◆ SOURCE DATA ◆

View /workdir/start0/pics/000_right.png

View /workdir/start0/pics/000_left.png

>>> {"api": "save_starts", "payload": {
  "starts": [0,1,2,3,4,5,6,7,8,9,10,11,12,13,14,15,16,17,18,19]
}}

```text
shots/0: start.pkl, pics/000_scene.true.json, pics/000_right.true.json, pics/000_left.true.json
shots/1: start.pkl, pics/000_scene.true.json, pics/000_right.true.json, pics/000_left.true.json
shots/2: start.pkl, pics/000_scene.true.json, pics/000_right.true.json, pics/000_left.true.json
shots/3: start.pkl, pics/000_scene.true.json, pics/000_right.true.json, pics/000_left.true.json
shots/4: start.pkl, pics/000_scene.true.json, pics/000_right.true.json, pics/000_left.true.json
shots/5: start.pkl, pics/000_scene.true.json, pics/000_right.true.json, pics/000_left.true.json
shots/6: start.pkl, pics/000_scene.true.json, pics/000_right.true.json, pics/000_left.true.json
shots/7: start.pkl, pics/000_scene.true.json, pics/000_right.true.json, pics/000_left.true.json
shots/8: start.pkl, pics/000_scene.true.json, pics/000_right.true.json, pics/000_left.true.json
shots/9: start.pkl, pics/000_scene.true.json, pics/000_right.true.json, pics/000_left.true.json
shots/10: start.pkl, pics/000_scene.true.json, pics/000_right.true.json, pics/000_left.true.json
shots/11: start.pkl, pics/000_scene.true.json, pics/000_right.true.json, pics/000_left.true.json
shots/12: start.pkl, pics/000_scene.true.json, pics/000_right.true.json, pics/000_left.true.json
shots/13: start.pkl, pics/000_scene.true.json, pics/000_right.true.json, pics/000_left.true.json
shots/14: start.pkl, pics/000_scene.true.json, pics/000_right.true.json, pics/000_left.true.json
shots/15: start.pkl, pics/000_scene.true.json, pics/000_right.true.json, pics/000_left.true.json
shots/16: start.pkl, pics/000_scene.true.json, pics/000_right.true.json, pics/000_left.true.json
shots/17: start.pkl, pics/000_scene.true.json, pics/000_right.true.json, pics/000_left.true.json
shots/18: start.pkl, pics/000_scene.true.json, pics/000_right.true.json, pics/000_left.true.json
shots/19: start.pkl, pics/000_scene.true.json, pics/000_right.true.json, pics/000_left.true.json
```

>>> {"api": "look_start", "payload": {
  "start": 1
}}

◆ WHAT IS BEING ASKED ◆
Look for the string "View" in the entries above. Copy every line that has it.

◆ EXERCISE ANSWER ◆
View /workdir/start0/pics/000_right.png
View /workdir/start0/pics/000_left.png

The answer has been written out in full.